DOOR RASH IS RIGHT !
A Morning Reflection: Walmart Gig Drivers and What They Tell Us About the Economy
By Michael Shea, Business Broker
This morning, I found myself at an early appointment, sipping a lukewarm coffee and waiting for my client to arrive. As I sat in the parking lot, I couldn’t help but notice the steady stream of Walmart gig drivers pulling up to grab deliveries. Cars of all makes and models—some shiny and new, others barely holding together—lined up as folks hopped out to load groceries into their trunks. What struck me wasn’t the hustle itself, but the people doing it. Young kids, barely out of high school, mixed with retirees who looked like they should be enjoying a quieter chapter of life. It got me thinking, and honestly, it troubled me a bit.
I’ve been a business broker for years, helping folks buy and sell companies, so I’m used to reading the tea leaves of the market. But this scene hit different. Here I am, working on deals for clients who are investing hundreds of thousands into franchises or small businesses, and just a few yards away, there’s a whole other economy playing out—one that feels a lot less certain. Who are these gig drivers? Why are they here at 7 a.m. on a Tuesday? And what does it mean for the bigger picture—the housing market, consumer spending, and the businesses I help value every day?
The demographic mix was what really threw me. You’ve got the young ones—20-somethings with energy to burn, probably juggling college loans or trying to scrape together rent money. Then there’s the older crowd—folks in their 60s or 70s, who I’d wager aren’t doing this for fun. I couldn’t shake the feeling that this gig work, for both groups, might be less of a choice and more of a necessity. And that’s where my mind went straight to housing costs and the economy.
Around here, rents and home prices have been climbing faster than a lot of paychecks can keep up. I see it in the numbers when I’m valuing a business—rising operational costs, tighter margins, and customers with less disposable income. For these gig drivers, I wonder how many are piecing together multiple side hustles just to cover a one-bedroom apartment or a mortgage payment. The young ones might be delaying buying a home altogether, stuck in that renter’s limbo. The older ones? Maybe they’re back in the workforce because retirement savings didn’t stretch as far as they’d hoped, especially with inflation nibbling away at fixed incomes.
It’s not just a personal struggle—it’s a market signal. If a chunk of the workforce, young and old, is leaning on gig jobs like Walmart deliveries, what does that say about consumer confidence? These are the same people shopping at the businesses I broker. If they’re stretched thin, they’re not spending on gym memberships, dining out, or big-ticket items. That trickles up to the small business owners I work with, who are already wrestling with labor shortages and supply chain headaches.

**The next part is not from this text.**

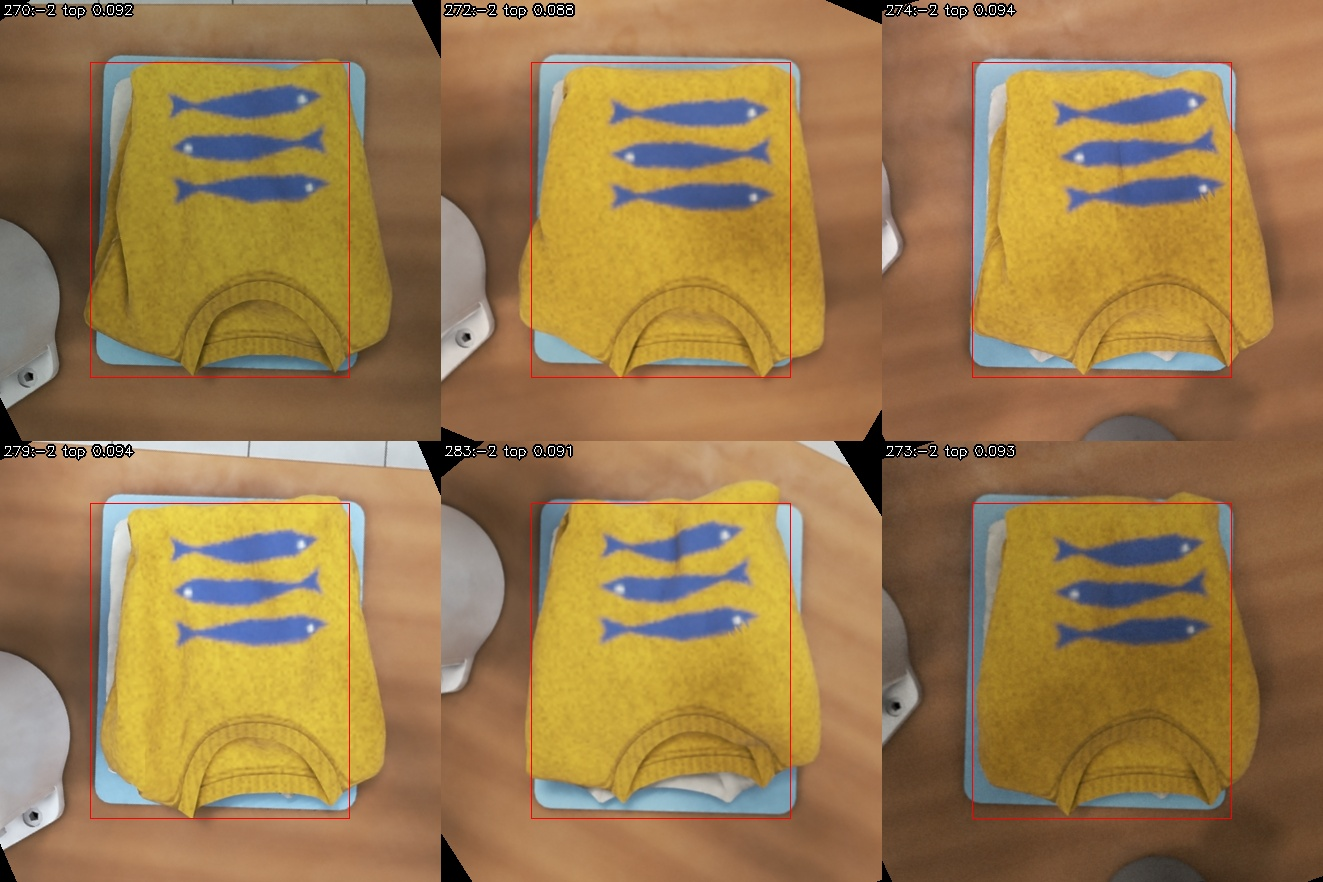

I’m not an economist, but I’ve brokered enough deals to know stability matters. Seeing this mix of ages in the gig game makes me worry we’re looking at a bigger disconnect—wages and housing costs out of sync, retirement security fraying, and a generation of young adults who might not hit the milestones their parents did. For the market, it’s a red flag. Businesses thrive when people have money to spend, not when they’re hustling dawn to dusk for basics.
As I finished my coffee and headed into my meeting, I couldn’t shake the image of those drivers. It’s a snapshot of resilience, sure—people adapting, making it work. But it’s also a wake-up call. For me, as a broker, it’s a reminder to dig deeper into the economic currents when I’m advising clients. For all of us, it’s worth asking: What kind of economy are we building if this is who’s keeping it moving? I don’t have the answers, but I know it’s a question I’ll be chewing on for a while.